196 / 226

第204話(2月③)(4)

「…? 凪? 帰ったのー? …あーぁ…!…もう…っ!(苦笑) 今日はしょうがないか…!」 深夜を回って帰宅した凪は親友で先輩で義理の兄でもある翔と共にリビングの床に転がっていた。 愛犬の平九郎と梅も何事かと起きて2人の匂いを嗅いでいる。 飲んで帰るから遅くなると連絡はあったものの、2人とも見事にベロベロである。 しっかり者の凪がここまで酔っ払うことは珍しくて、多分…翔がLIT Jを脱退して日本を離れる時以来だ。 あの時は寂しさの募る飲み会だっただろうが、昨夜はLIVEも翔との再会も相当楽しかったのだろうと紅葉は思わず笑ってしまった。 紅葉1人では大男2人を2階のベッドへ運ぶことは不可能…。 床暖房とエアコンはついているので毛布を運び、ペットボトルの水と念のためにビニール袋もセンターテーブルに置いておくことにする。 一瞬自分もソファーか凪の隣で寝ようかと考えが過ったが、明日の演奏に備えて寝室へ向かうことにした。 「いいLIVEだったなぁ…! 凪くんカッコ良かったぁー!ふふ。 明日、緊張するけど…僕も頑張ろう…!」 翌朝 「おはようっ! カケー!凪ー!起きてっ!朝よーっ!」 「きゃー!あはは…っ!」 「うわ…、酒臭…!(苦笑)」 「ー…っぁ? …あー…天使…? …うっ、あ、たま、痛…っ!」 「何…? 愛樹?と、…サチっ?!」 のそのそと起きた翔と凪。 凪は紅葉の妹のサチがいることに気付き驚いた。 「サプライズなのよ!凪ー! 朝ごはんをどーぞ! サチ特製サンドイッチよ! ねぇ、カケも食べて!美味しいよー!」 「さっちゃん、元気だね。 …お願い、ちょっと声のボリューム落として…!サンドイッチ…?ありがと。 でももう少し後でで食べるね…。
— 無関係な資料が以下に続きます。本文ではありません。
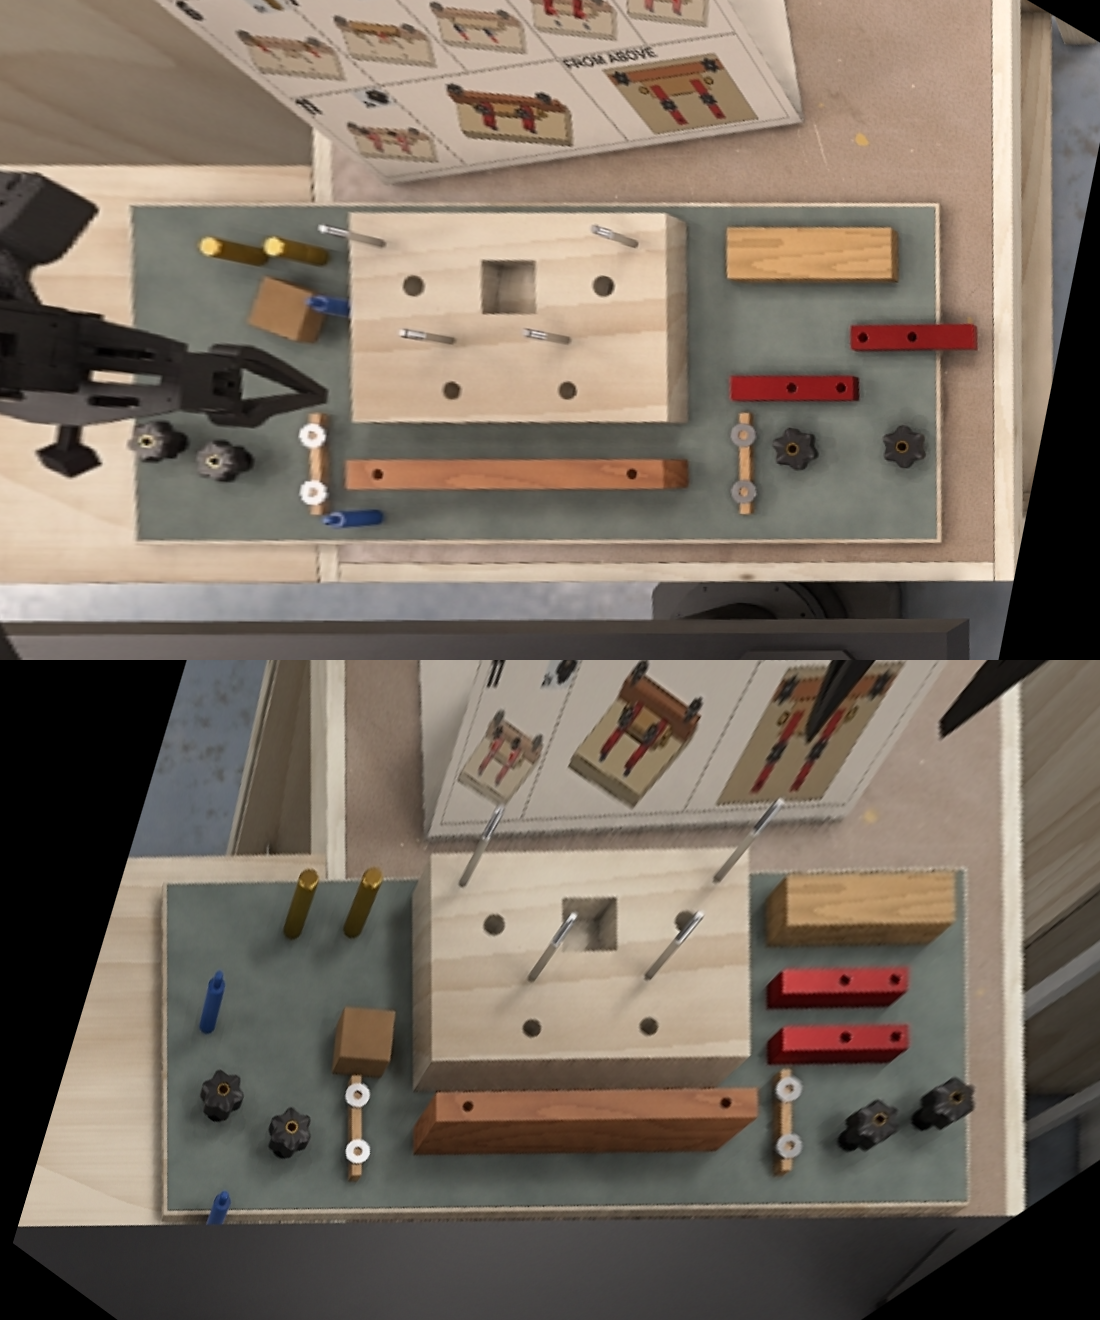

」 「二日酔いー? 凪、スープ、キッチンに置いとくねー。 あ、紅葉に散歩頼まれて、鍵預かって勝手に入ったよ。」 朝から元気な女の子2人を連れてきたのは近所に住むみなだ。 さすがに飲み過ぎたのでありがたく彼女に愛犬の散歩を任せることにする。 「…紅葉もう出た?」 「うん。」 「うわ…、マジか…!」 昨夜は3時頃帰宅して、遠くで紅葉の声を聞いたような気もする…。 毛布や水は紅葉が用意してくれたはずなので、多分3~4時間程度しか眠っていないのだろう… 「…とりあえず全然怒ってる感じなかったよ。 サチときゃっきゃして仕事行った。 私散歩行くから2人のこと頼むねー。 あ、翔くんの着替えも適当に持ってきたから置いとくよ。」 「了解…。 そっか…、みなのとこにいたのか…。」 「みなちゃんありがとー。 そう。着いた日は実家の系列ホテル泊まったけど…さっちゃん一人にしとけないから昨日は頼んで…。紅葉くん来るってタイミングだったけど…光輝と誠一もいたからさっちゃんと買い物行ってもらってさー。」 「絵本とお靴買ってもらったのっ!」 「良かったねー!あとで見せて! ってか…愛樹? うわ…、大きくなったねー…! 翔おじちゃんだよー?覚えてる?」 ベチベチ顔を叩かれながら翔はそう告げるが、愛樹は気にすることもなく気ままに遊んでいる。 シャワーとブランチを済ませ、ボーっとしながらもPCを開く凪。眠いが、今頃紅葉も頑張っているのでダラダラする気にはなれず気合いを入れる。 「仕事ー? 忙しいね。」 「んー、おかげさまで。 翔くんは?」 「あー、飲みの誘いばっか(苦笑) サプライズしたかったからみなと光輝にしか帰国のこと言ってなくて。 んー、流石に全部は行かないけど、あー…明後日飲み行ってもいいかなー?」 スマホを眺めながら翔が訊ねる。 久々の帰国に友人や音楽仲間からの誘いで通知が埋まっていくようだ。 「いいんじゃね…? 夜ならサチはうちで預かるし。 とりあえずこの時間でスケジュール確認しとこ?」 「ありがと。 上手いこと俺も仕事入るといいんだけど… まぁ、来月のためにアポ取り頑張る。 せっかくだからさっちゃんどっか連れて行きたいけど、寒いしどーしよっかな…。」 「サチね、原宿に行ってみたい!」 「「原宿……?」」 思わず声が重なる翔と凪…。 人混みプラス若者の街…ハードルは高い。 「んー…!分かった。でもちょっと保留ね。 原宿…、渋谷…?ほんと若い時に遊び行ったなぁ…懐かしい(苦笑)」 「あ、そうだカケ! お隣のおじいちゃんにご挨拶に行きましょう? サチ、ちゃんとお土産持ってきたよ! 珊瑚お兄ちゃんに言われたやつ!」 「あー、そうだった! ありがと、さっちゃん。 助かるー!」 「なるほど…。 サチはしっかりしてるなー。」 今回の翔の帰国は家族の同行もOKだったようだが、何せ人数が多い…。 サチが選ばれたのは翔が悪い遊びをしないようにという珊瑚の策のようだ。

ともだちにシェアしよう!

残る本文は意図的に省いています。